A cerimónia realizou-se a 23 de junho de 2026, depois de ter sido adiada uma semana em relação à data inicialmente prevista, o aniversário exato do fuzilamento, por causa da cimeira do G7 em Évian-les-Bains. O Estado francês consagrou o herói.
Sob a figura do resistente havia outra, mais difícil de arrumar. Marc Bloch tinha ensinado a olhar para o passado de uma forma que ainda hoje molda a disciplina. O método saiu de França, chegou a Portugal já no pós-guerra, e teve em José Mattoso, antigo monge beneditino que se debruçou sobre as origens da nacionalidade, um continuador.
Índice
Marc Bloch e o desinteresse pelos reis
A história que Marc Bloch encontrou quando começou a estudá-la era a dos reis. Batalhas, tratados, datas de coroação e de morte. Os grandes homens decidiam no topo e o resto, o povo, os campos, as crenças, as fomes, servia de fundo ao retrato dos poderosos.
Os que a escreviam, entre o fim do século XIX e as primeiras décadas do século XX, viviam dentro dos arquivos do Estado. Liam tratados, decretos, despachos de chancelaria, cartas entre governos. Dali saía a crónica de quem mandava. E mandar era a única coisa que interessava saber: quem, quando, com que desfecho.
Marc Bloch, nascido a 6 de julho de 1886 em Lyon e criado em Paris, onde o pai, o historiador da Antiguidade Gustave Bloch, ensinava na Sorbonne, recusou esse molde desde cedo. Vinha de uma casa de história, frequentou o liceu Louis-le-Grand e a École normale supérieure, obteve a agregação em história e geografia em 1908. A geografia, no par com a história, já era um sinal: o terreno, o clima, as formas de ocupar o espaço entravam no seu campo de visão.
A sua tese provou-o. Defendida depois de regressar da Primeira Guerra Mundial, onde combatera e de onde voltou com o grau de capitão, debruçava-se sobre os servos da Île-de-France e sobre a forma como os Capetos os foram libertando.

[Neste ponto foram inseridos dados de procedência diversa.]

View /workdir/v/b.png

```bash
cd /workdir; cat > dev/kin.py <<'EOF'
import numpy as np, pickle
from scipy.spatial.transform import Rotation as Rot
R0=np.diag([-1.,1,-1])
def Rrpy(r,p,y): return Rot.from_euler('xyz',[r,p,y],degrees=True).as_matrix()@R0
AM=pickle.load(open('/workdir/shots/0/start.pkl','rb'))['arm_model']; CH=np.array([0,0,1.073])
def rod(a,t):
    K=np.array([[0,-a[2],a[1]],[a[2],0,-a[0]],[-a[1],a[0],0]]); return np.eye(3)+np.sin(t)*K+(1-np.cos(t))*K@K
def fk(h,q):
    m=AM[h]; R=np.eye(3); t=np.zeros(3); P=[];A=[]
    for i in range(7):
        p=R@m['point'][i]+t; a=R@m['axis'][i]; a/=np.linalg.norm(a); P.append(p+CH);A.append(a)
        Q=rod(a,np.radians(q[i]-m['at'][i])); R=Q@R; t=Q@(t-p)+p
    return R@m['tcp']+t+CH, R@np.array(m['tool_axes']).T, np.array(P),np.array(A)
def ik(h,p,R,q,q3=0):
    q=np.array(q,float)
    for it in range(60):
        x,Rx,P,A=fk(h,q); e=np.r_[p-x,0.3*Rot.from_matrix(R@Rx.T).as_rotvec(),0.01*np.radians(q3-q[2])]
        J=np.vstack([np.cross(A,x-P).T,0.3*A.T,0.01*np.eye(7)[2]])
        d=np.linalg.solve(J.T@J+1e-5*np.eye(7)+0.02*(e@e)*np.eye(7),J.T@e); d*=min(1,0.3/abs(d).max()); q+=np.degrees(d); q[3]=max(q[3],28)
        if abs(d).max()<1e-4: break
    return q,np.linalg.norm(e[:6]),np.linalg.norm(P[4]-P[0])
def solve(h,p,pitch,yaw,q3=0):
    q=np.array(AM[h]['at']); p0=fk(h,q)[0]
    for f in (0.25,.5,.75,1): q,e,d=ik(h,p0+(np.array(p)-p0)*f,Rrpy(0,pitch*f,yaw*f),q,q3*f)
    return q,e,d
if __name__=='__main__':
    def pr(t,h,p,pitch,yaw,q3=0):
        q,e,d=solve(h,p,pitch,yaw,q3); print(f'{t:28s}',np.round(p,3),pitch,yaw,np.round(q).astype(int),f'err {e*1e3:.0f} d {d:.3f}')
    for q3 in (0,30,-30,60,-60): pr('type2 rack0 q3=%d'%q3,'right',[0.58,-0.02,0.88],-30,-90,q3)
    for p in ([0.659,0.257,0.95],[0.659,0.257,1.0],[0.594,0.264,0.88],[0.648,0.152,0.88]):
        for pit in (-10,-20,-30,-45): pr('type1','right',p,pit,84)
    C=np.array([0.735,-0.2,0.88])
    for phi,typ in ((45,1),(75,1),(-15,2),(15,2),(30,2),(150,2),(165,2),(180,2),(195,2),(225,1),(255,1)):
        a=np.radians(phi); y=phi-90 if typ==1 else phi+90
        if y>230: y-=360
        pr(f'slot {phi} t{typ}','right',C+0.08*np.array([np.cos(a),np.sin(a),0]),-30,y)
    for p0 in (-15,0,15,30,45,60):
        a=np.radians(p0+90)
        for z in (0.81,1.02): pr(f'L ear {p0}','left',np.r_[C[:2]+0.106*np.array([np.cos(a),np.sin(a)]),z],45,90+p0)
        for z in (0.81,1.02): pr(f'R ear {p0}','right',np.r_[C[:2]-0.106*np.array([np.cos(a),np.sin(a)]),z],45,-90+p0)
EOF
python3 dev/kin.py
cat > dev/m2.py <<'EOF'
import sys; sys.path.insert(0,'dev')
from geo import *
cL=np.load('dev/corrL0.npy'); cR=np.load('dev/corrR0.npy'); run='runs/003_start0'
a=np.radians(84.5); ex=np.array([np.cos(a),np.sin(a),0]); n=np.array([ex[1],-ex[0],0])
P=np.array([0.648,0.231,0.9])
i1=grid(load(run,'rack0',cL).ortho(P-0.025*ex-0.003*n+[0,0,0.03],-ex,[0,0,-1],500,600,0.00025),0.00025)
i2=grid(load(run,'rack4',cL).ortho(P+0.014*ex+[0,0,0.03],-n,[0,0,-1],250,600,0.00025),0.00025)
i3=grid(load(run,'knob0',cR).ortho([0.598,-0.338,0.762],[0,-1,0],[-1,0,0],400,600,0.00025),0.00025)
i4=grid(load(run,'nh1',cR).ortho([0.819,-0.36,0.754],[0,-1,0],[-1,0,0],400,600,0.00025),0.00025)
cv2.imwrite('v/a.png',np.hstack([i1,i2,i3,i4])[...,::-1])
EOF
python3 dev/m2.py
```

O objeto era a estrutura social, a condição de um grupo inteiro. Não o trono.

Em 1924, Marc Bloch publicou “Les Rois thaumaturges”, um livro que estudava a crença, difundida em França e em Inglaterra durante séculos, de que o toque do rei curava as escrófulas, uma forma de tuberculose dos gânglios. Reis franceses e ingleses tocavam doentes em cerimónias públicas, por vezes às centenas, na convicção partilhada de que a unção real lhes transmitira um poder de cura.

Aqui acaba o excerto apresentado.